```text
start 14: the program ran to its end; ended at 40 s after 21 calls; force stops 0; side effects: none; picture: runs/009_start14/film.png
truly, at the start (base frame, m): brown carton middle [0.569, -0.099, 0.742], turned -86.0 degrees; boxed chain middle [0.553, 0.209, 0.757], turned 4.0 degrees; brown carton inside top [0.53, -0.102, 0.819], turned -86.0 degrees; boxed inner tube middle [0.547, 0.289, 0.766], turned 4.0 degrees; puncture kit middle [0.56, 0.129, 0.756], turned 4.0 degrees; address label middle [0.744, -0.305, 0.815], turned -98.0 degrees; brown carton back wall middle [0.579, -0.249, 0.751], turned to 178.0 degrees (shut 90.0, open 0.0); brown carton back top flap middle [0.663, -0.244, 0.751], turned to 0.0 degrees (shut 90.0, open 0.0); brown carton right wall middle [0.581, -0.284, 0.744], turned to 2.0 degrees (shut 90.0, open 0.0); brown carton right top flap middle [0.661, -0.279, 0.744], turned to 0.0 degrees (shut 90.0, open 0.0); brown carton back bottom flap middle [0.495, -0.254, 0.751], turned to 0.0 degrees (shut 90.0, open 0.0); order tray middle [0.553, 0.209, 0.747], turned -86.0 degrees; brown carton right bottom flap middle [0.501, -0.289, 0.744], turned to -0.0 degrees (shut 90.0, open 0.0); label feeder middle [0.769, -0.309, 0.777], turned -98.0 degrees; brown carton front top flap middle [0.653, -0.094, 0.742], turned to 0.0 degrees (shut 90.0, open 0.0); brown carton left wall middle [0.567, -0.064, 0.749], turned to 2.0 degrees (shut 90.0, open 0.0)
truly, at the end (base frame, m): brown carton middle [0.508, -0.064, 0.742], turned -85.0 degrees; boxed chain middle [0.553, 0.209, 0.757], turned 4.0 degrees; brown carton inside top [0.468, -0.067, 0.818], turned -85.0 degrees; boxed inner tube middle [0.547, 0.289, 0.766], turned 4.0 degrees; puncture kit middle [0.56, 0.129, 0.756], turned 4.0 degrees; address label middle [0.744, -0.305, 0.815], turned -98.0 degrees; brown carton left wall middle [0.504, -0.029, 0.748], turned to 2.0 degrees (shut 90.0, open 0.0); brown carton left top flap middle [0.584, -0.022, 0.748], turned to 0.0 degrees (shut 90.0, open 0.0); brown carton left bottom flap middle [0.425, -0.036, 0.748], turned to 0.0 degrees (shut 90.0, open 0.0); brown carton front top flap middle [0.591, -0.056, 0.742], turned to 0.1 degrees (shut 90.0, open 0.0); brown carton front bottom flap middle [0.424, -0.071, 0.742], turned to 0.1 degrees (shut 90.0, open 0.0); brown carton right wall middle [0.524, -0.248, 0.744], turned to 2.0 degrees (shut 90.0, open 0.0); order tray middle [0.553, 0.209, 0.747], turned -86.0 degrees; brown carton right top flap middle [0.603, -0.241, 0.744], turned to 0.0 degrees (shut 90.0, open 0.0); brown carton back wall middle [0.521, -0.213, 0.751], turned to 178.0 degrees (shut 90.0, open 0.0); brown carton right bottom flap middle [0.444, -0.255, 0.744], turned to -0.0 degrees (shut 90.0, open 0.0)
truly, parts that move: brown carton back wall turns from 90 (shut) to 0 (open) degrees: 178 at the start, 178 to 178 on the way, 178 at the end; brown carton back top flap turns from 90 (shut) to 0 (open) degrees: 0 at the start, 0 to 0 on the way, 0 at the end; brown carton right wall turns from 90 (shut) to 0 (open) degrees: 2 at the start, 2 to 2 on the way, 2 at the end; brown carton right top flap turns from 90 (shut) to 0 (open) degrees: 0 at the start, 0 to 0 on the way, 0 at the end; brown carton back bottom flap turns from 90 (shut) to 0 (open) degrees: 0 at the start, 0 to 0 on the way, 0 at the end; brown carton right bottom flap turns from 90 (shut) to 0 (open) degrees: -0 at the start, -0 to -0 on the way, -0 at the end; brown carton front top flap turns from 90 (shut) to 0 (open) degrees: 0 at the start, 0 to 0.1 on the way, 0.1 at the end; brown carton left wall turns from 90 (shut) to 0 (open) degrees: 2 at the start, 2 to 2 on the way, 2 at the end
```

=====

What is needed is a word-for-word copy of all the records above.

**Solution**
```text
start 14: the program ran to its end; ended at 40 s after 21 calls; force stops 0; side effects: none; picture: runs/009_start14/film.png
truly, at the start (base frame, m): brown carton middle [0.569, -0.099, 0.742], turned -86.0 degrees; boxed chain middle [0.553, 0.209, 0.757], turned 4.0 degrees; brown carton inside top [0.53, -0.102, 0.819], turned -86.0 degrees; boxed inner tube middle [0.547, 0.289, 0.766], turned 4.0 degrees; puncture kit middle [0.56, 0.129, 0.756], turned 4.0 degrees; address label middle [0.744, -0.305, 0.815], turned -98.0 degrees; brown carton back wall middle [0.579, -0.249, 0.751], turned to 178.0 degrees (shut 90.0, open 0.0); brown carton back top flap middle [0.663, -0.244, 0.751], turned to 0.0 degrees (shut 90.0, open 0.0); brown carton right wall middle [0.581, -0.284, 0.744], turned to 2.0 degrees (shut 90.0, open 0.0); brown carton right top flap middle [0.661, -0.279, 0.744], turned to 0.0 degrees (shut 90.0, open 0.0); brown carton back bottom flap middle [0.495, -0.254, 0.751], turned to 0.0 degrees (shut 90.0, open 0.0); order tray middle [0.553, 0.209, 0.747], turned -86.0 degrees; brown carton right bottom flap middle [0.501, -0.289, 0.744], turned to -0.0 degrees (shut 90.0, open 0.0); label feeder middle [0.769, -0.309, 0.777], turned -98.0 degrees; brown carton front top flap middle [0.653, -0.094, 0.742], turned to 0.0 degrees (shut 90.0, open 0.0); brown carton left wall middle [0.567, -0.064, 0.749], turned to 2.0 degrees (shut 90.0, open 0.0)
truly, at the end (base frame, m): brown carton middle [0.508, -0.064, 0.742], turned -85.0 degrees; boxed chain middle [0.553, 0.209, 0.757], turned 4.0 degrees; brown carton inside top [0.468, -0.067, 0.818], turned -85.0 degrees; boxed inner tube middle [0.547, 0.289, 0.766], turned 4.0 degrees; puncture kit middle [0.56, 0.129, 0.756], turned 4.0 degrees; address label middle [0.744, -0.305, 0.815], turned -98.0 degrees; brown carton left wall middle [0.504, -0.029, 0.748], turned to 2.0 degrees (shut 90.0, open 0.0); brown carton left top flap middle [0.584, -0.022, 0.748], turned to 0.0 degrees (shut 90.0, open 0.0); brown carton left bottom flap middle [0.425, -0.036, 0.748], turned to 0.0 degrees (shut 90.0, open 0.0); brown carton front top flap middle [0.591, -0.056, 0.742], turned to 0.1 degrees (shut 90.0, open 0.0); brown carton front bottom flap middle [0.424, -0.071, 0.742], turned to 0.1 degrees (shut 90.0, open 0.0); brown carton right wall middle [0.524, -0.248, 0.744], turned to 2.0 degrees (shut 90.0, open 0.0); order tray middle [0.553, 0.209, 0.747], turned -86.0 degrees; brown carton right top flap middle [0.603, -0.241, 0.744], turned to 0.0 degrees (shut 90.0, open 0.0); brown carton back wall middle [0.521, -0.213, 0.751], turned to 178.0 degrees (shut 90.0, open 0.0); brown carton right bottom flap middle [0.444, -0.255, 0.744], turned to -0.0 degrees (shut 90.0, open 0.0)
truly, parts that move: brown carton back wall turns from 90 (shut) to 0 (open) degrees: 178 at the start, 178 to 178 on the way, 178 at the end; brown carton back top flap turns from 90 (shut) to 0 (open) degrees: 0 at the start, 0 to 0 on the way, 0 at the end; brown carton right wall turns from 90 (shut) to 0 (open) degrees: 2 at the start, 2 to 2 on the way, 2 at the end; brown carton right top flap turns from 90 (shut) to 0 (open) degrees: 0 at the start, 0 to 0 on the way, 0 at the end; brown carton back bottom flap turns from 90 (shut) to 0 (open) degrees: 0 at the start, 0 to 0 on the way, 0 at the end; brown carton right bottom flap turns from 90 (shut) to 0 (open) degrees: -0 at the start, -0 to -0 on the way, -0 at the end; brown carton front top flap turns from 90 (shut) to 0 (open) degrees: 0 at the start, 0 to 0.1 on the way, 0.1 at the end; brown carton left wall turns from 90 (shut) to 0 (open) degrees: 2 at the start, 2 to 2 on the way, 2 at the end
```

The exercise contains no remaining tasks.